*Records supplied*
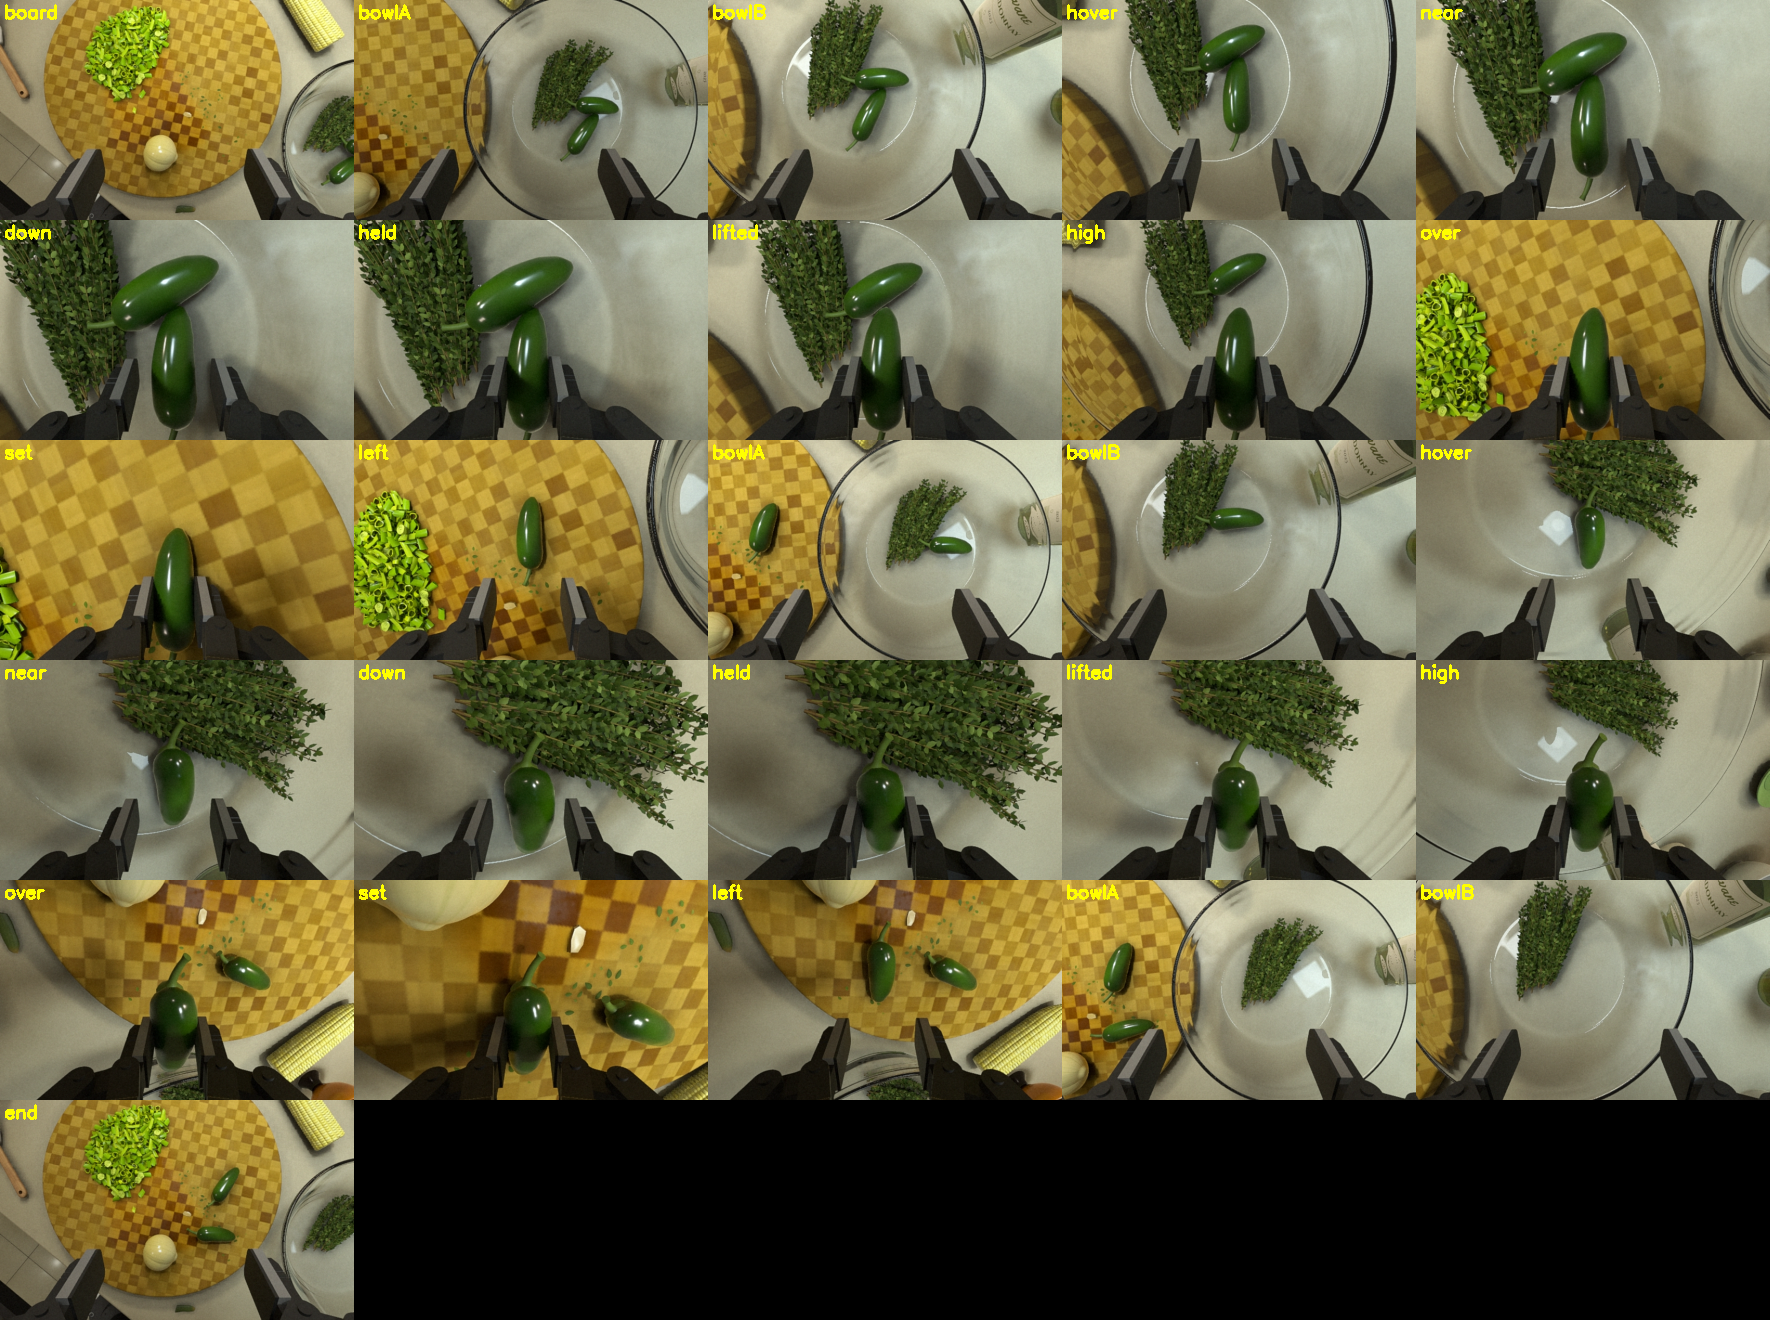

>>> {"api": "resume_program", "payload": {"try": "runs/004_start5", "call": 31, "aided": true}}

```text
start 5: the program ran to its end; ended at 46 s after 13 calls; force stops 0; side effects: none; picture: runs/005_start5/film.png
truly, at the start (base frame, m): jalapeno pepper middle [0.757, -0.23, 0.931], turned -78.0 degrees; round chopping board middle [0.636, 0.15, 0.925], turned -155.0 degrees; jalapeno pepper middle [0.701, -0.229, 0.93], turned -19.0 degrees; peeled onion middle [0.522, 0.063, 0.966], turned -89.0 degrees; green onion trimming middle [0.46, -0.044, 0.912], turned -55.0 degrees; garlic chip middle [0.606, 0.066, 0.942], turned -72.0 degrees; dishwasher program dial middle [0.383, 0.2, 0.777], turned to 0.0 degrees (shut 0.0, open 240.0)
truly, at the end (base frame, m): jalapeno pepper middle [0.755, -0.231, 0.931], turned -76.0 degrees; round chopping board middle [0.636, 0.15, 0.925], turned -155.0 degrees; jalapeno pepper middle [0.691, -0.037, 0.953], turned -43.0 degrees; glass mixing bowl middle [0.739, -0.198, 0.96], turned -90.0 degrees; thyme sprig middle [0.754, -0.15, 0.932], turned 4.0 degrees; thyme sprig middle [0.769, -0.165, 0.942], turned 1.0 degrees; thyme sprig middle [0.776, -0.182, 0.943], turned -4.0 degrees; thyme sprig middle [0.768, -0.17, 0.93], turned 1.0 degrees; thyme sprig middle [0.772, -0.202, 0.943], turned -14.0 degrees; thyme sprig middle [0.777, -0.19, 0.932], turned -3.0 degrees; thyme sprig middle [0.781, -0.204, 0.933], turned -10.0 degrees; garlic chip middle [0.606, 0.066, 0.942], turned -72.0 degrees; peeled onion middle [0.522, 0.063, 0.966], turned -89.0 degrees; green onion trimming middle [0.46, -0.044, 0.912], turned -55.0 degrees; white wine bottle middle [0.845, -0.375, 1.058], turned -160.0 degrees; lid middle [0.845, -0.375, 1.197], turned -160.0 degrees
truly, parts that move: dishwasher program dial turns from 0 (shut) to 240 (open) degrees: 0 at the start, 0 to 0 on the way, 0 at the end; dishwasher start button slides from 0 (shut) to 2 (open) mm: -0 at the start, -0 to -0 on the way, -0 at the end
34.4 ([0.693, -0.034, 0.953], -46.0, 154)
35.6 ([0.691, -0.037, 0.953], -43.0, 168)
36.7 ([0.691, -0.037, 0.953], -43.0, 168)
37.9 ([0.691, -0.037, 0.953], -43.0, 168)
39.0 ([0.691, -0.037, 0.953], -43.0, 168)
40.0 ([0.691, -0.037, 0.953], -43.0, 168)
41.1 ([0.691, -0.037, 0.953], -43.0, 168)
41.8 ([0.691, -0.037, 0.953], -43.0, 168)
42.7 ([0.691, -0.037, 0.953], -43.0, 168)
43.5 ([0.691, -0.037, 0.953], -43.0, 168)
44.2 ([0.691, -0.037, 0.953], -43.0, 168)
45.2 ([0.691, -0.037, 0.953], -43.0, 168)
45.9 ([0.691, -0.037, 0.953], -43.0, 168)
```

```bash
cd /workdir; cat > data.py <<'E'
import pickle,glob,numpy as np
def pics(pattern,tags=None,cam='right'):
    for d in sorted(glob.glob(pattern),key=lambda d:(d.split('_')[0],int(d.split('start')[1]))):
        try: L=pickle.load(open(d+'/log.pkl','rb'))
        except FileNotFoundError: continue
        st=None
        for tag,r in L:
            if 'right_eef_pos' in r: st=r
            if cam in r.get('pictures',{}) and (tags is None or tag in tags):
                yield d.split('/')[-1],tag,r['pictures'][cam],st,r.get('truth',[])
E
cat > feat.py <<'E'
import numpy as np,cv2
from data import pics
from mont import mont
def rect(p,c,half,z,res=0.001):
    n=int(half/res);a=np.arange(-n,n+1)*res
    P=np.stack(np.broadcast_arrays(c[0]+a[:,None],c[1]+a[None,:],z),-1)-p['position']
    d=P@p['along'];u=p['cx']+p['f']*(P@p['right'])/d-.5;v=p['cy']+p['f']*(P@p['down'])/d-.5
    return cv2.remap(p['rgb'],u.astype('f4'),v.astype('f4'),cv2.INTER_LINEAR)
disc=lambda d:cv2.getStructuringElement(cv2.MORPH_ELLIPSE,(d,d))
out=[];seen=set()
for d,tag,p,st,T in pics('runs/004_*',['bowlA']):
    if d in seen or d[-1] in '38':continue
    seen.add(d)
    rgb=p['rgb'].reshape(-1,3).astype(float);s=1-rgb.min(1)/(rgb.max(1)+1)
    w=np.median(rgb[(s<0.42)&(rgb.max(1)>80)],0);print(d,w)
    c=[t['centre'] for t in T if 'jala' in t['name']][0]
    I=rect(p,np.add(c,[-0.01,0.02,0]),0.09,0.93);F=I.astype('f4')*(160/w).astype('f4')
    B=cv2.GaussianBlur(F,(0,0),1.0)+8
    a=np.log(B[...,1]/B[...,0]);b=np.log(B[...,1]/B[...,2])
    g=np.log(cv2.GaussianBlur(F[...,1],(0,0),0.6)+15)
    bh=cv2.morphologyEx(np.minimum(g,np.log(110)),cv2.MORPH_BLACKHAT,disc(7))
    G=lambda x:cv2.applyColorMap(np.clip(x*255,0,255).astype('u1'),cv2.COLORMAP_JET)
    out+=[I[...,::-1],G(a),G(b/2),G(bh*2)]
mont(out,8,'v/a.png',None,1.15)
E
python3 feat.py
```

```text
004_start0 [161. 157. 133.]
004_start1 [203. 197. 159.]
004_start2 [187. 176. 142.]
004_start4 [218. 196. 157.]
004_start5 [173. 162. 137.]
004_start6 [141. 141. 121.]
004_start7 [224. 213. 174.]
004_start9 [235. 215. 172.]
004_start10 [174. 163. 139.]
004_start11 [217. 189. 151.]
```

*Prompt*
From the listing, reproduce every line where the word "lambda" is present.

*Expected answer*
    for d in sorted(glob.glob(pattern),key=lambda d:(d.split('_')[0],int(d.split('start')[1]))):
disc=lambda d:cv2.getStructuringElement(cv2.MORPH_ELLIPSE,(d,d))
    G=lambda x:cv2.applyColorMap(np.clip(x*255,0,255).astype('u1'),cv2.COLORMAP_JET)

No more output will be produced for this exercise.